Wie in Grbaja, am Fuße des Prokletije-Gebirges, wo es hinaufgehen soll zum Talijanka. Die Zungenbrecher zu erfragen ist ein kleineres Hindernis als die Viehherden auf der Straße dorthin. Burek wartet im notorisch unpünktlichen Montenegro auf den verspäteten Deutschen. Eine Pranke reicht den hackfleischgefüllten Blätterteig als vermeintliche Aufstiegserleichterung. „Da hoch, einfach den Markierungen folgen.“
Er hatte recht: Einfach hoch, einem ausgeschilderten Pfad bis auf 2000 Meter folgen. Wie überall hier sind die Wege genau gekennzeichnet, nur nicht ausgetreten. Der morgendliche Wind pfeift durch die Bäume und trägt die Wanderer über Geröll und Bäche, über winzige Wege und knorrige Äste. Beim Austritt aus dem Wald überrascht uns eine Alm. Das grüne Empfangskomitee reicht Wasser aus einer Quelle.

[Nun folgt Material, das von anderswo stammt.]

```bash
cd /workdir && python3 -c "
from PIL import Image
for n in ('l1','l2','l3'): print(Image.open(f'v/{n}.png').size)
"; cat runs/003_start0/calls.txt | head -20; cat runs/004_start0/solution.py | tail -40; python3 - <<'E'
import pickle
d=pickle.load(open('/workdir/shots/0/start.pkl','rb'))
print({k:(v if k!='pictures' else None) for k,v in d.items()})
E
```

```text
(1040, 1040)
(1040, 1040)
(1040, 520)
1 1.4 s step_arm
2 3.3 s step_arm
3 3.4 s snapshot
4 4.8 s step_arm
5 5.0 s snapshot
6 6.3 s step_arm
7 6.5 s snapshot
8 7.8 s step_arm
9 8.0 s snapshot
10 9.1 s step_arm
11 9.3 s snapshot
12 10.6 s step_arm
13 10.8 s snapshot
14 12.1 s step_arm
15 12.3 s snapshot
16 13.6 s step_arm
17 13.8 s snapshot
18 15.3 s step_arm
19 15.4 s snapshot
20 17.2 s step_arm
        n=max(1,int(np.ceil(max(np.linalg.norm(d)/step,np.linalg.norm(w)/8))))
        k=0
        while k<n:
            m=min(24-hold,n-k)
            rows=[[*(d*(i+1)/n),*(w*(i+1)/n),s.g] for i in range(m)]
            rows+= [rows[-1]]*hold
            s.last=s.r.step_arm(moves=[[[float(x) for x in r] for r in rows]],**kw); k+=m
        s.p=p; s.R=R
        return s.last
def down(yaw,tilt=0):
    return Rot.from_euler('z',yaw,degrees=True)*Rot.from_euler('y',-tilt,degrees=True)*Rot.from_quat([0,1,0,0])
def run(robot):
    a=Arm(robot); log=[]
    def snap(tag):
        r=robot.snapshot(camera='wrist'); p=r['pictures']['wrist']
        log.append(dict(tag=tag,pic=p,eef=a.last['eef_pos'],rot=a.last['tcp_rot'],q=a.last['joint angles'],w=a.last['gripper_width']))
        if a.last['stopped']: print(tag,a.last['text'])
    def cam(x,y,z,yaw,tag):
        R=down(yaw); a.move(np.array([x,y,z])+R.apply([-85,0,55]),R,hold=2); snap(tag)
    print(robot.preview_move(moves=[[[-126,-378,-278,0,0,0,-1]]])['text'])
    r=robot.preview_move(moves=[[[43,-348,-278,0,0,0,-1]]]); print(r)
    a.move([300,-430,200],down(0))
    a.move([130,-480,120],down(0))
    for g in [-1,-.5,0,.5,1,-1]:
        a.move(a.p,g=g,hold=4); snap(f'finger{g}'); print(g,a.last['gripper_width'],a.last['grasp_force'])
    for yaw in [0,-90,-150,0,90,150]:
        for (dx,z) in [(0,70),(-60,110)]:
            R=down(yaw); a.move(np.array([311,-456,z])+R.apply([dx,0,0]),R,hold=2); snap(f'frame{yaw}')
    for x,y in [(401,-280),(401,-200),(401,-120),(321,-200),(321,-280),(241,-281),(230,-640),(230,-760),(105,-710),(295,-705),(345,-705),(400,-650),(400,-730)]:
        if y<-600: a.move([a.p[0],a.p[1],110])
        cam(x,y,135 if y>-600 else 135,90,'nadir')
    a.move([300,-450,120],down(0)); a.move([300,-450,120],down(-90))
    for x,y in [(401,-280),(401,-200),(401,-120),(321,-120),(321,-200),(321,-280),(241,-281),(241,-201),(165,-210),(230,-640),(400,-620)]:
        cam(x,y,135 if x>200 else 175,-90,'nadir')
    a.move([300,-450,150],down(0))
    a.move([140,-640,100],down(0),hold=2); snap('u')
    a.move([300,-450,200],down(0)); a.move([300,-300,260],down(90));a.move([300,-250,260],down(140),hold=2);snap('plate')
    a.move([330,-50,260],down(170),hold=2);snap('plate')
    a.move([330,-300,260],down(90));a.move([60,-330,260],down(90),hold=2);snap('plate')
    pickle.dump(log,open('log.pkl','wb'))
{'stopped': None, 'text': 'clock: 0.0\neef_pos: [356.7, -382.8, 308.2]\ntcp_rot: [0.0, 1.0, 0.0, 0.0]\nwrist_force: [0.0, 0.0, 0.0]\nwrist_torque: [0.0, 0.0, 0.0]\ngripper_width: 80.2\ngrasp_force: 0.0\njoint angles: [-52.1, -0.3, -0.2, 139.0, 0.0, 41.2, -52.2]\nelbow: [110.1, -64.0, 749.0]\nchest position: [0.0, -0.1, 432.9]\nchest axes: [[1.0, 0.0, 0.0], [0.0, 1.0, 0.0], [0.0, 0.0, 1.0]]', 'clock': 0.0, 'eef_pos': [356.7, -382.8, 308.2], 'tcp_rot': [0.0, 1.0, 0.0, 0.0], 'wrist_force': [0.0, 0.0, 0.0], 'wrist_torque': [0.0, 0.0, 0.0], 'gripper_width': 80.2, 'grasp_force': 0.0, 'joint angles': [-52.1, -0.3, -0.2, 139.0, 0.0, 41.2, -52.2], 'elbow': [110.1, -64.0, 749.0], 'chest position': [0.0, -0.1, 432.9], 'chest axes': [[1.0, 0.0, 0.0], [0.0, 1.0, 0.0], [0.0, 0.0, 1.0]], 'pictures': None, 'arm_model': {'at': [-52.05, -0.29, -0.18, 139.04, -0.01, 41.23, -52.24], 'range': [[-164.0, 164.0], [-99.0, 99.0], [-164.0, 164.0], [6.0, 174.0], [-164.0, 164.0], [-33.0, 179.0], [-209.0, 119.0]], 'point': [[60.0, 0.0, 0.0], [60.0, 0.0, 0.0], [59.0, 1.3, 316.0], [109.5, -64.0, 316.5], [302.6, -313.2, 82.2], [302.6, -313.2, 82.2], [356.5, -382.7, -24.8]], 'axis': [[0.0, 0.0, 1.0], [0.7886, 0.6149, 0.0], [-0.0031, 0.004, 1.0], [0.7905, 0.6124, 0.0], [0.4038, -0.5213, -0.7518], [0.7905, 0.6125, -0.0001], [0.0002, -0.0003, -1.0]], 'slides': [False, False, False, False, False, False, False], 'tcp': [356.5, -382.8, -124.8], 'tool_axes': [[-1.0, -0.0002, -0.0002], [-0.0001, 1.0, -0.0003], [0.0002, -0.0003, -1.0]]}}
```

Eine andere Gruppe pausiert auf dem höchsten Bergkamm, den es hier ohne Ausrüstung zu erklettern gibt: halb in Montenegro, halb in Albanien, wo sich die höchsten Berge des Prokletije befinden und dem Nationalpark den Beinamen Albanische Alpen beschert haben. Gegenüber die schneebedeckten Gletscher, die in größeren Seilschaften und mit alpiner Ausrüstung erklommen werden können. Ein Schafshirte aus dem Nachbarland lässt auf montenegrinischem Grund weiden. „Haben die Viecher ein Visum?“, fragt ihn ein stämmiger Serbe. Eine ungläubige Reaktion, aufgelöst durch Gelächter. So laut, dass es sich seinen Weg ins Tal bahnt, über Stolpersteine und Schotterpisten zurück Richtung Plav. Entlang des ersten Campingplatzes am See und des Etno-Dorfes. Hinein in die Cevape-Grills, Gemüseläden und Cafés, in denen der Tag bald zu Ende geht, um bei einer Tasse Deutsch-Kaffee wieder von neuem zu beginnen. Dorthin, wo es die skeptischen Stimmen immer lauter übertönt.